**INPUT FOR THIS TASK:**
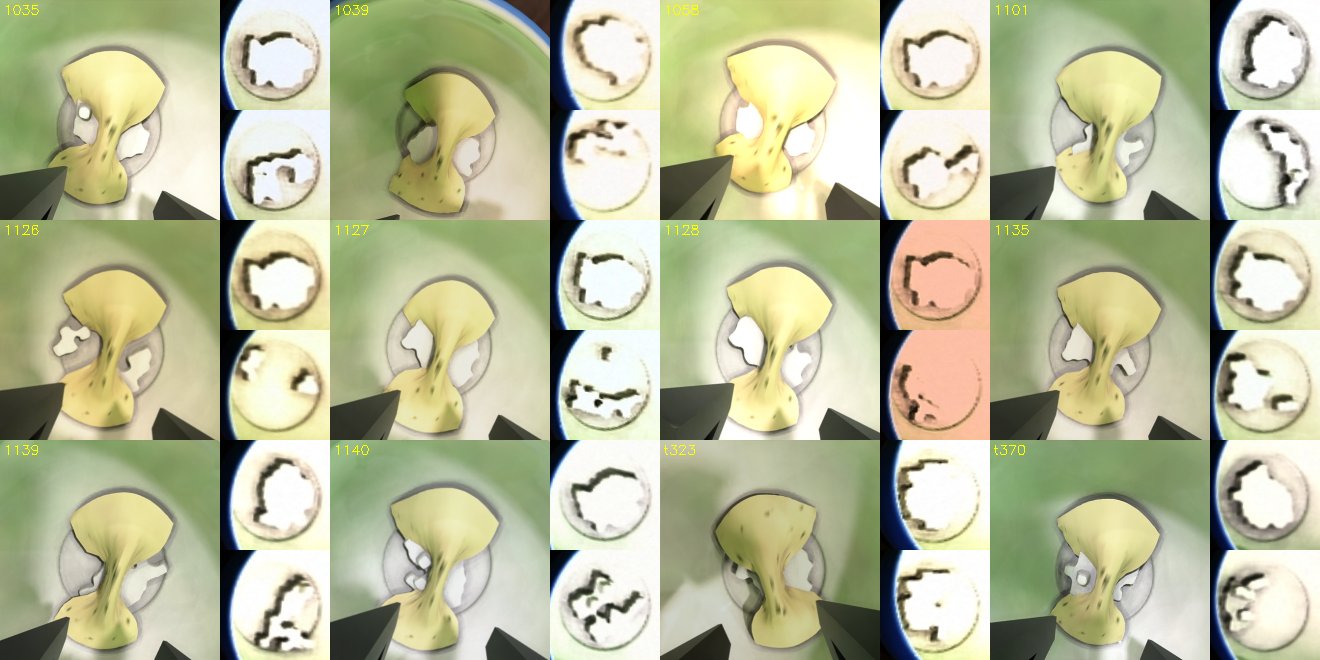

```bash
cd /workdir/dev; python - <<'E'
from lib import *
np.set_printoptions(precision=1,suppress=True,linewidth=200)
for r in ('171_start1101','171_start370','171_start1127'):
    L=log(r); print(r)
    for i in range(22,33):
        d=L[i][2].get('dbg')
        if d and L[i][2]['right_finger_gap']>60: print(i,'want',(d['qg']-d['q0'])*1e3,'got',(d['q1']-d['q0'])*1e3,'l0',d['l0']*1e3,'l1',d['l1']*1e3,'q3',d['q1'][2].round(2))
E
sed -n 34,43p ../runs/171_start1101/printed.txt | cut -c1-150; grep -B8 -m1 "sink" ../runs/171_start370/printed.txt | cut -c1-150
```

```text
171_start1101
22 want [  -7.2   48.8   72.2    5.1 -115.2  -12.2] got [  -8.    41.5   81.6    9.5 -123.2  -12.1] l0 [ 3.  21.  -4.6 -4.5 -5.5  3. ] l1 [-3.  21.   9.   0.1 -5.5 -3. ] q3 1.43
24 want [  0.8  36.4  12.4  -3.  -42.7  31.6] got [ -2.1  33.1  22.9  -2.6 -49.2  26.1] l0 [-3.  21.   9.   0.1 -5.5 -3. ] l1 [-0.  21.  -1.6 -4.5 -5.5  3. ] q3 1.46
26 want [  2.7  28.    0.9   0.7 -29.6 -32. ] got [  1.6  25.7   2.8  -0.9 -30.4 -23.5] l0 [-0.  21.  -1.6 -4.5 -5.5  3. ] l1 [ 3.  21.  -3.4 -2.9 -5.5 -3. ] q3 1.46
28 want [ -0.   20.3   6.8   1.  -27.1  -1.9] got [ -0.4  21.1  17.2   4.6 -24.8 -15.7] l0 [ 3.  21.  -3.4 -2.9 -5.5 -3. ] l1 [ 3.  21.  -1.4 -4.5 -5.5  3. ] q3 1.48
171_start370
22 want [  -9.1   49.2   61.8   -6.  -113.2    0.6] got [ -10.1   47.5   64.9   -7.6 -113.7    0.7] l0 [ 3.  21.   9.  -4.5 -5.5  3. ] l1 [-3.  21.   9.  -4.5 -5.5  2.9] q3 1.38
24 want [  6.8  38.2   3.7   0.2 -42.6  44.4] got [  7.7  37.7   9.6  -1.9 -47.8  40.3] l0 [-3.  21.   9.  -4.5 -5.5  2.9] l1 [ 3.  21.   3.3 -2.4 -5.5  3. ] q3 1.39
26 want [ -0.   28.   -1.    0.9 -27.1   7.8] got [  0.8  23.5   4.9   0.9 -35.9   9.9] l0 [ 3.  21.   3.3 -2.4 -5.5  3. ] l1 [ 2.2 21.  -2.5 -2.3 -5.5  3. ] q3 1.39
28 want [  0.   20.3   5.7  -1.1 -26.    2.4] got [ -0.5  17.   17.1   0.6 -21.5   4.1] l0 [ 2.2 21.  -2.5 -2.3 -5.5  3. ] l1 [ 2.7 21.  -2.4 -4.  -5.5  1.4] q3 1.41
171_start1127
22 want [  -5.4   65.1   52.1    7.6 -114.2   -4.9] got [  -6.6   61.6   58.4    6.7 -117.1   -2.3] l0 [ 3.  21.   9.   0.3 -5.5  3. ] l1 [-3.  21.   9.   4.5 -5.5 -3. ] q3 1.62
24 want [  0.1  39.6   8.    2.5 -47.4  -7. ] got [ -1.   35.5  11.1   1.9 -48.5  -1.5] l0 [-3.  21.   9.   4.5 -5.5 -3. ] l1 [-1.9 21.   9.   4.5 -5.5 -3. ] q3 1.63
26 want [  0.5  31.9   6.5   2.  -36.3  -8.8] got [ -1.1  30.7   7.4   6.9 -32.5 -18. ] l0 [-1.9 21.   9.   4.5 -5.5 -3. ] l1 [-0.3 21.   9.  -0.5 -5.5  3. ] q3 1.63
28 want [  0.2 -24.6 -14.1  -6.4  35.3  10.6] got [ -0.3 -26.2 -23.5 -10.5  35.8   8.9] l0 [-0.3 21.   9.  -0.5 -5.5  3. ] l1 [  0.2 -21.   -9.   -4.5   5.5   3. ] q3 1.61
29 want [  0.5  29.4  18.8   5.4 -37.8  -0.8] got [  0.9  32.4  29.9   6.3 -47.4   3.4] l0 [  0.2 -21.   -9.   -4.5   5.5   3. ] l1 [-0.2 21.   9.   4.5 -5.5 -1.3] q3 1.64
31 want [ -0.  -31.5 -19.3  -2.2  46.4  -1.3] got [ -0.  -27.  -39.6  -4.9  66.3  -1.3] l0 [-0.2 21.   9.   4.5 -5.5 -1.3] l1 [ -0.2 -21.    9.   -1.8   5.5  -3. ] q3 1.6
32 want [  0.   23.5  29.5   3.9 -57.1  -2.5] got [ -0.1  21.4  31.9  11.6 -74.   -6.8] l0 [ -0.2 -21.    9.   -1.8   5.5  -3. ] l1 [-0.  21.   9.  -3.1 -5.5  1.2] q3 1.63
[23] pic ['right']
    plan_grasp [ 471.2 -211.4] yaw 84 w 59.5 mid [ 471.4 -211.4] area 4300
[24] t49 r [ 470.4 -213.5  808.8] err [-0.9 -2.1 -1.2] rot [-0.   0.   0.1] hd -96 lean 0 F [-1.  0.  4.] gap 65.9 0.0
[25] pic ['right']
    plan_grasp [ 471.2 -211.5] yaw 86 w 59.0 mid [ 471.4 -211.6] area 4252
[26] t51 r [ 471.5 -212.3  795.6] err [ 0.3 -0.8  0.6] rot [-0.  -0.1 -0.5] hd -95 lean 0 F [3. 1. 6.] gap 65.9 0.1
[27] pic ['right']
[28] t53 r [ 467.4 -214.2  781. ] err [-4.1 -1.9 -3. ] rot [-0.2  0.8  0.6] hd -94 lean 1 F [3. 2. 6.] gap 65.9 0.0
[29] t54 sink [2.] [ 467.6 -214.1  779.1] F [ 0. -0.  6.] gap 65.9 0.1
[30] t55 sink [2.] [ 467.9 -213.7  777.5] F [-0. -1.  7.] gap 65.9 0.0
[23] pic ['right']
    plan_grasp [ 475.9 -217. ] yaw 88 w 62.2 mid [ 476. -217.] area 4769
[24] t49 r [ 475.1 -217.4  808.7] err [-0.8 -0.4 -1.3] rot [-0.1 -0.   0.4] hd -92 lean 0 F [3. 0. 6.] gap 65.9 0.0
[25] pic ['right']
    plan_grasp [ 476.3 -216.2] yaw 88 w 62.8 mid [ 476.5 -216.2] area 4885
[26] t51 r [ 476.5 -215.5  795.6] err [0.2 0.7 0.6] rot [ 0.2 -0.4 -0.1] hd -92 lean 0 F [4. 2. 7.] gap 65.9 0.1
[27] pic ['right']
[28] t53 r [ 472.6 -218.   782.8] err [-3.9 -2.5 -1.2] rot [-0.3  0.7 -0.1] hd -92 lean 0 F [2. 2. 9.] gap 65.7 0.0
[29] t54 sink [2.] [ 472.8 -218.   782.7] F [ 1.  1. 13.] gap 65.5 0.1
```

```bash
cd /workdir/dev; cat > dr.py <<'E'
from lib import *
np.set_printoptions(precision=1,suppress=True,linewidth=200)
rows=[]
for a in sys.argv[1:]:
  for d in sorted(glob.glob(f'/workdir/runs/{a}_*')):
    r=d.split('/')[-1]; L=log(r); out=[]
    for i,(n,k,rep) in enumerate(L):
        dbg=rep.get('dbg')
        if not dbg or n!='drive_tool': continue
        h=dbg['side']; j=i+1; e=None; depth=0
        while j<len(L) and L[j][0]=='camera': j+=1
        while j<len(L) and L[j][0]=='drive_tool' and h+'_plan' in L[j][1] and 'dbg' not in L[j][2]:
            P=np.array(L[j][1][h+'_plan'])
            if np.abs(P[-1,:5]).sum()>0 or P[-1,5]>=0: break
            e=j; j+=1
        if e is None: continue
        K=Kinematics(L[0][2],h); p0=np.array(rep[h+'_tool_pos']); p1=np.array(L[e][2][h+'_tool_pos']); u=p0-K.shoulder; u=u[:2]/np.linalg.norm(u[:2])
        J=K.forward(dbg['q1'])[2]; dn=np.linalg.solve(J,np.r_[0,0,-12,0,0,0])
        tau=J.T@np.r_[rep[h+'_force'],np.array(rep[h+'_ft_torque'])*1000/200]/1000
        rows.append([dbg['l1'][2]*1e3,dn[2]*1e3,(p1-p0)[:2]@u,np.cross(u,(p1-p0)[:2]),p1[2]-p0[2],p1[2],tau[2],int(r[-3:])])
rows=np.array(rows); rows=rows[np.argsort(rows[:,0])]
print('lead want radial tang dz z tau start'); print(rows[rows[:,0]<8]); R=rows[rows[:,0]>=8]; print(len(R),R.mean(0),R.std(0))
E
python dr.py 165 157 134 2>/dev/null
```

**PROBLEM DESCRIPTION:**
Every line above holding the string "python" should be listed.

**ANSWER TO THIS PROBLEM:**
cd /workdir/dev; python - <<'E'
python dr.py 165 157 134 2>/dev/null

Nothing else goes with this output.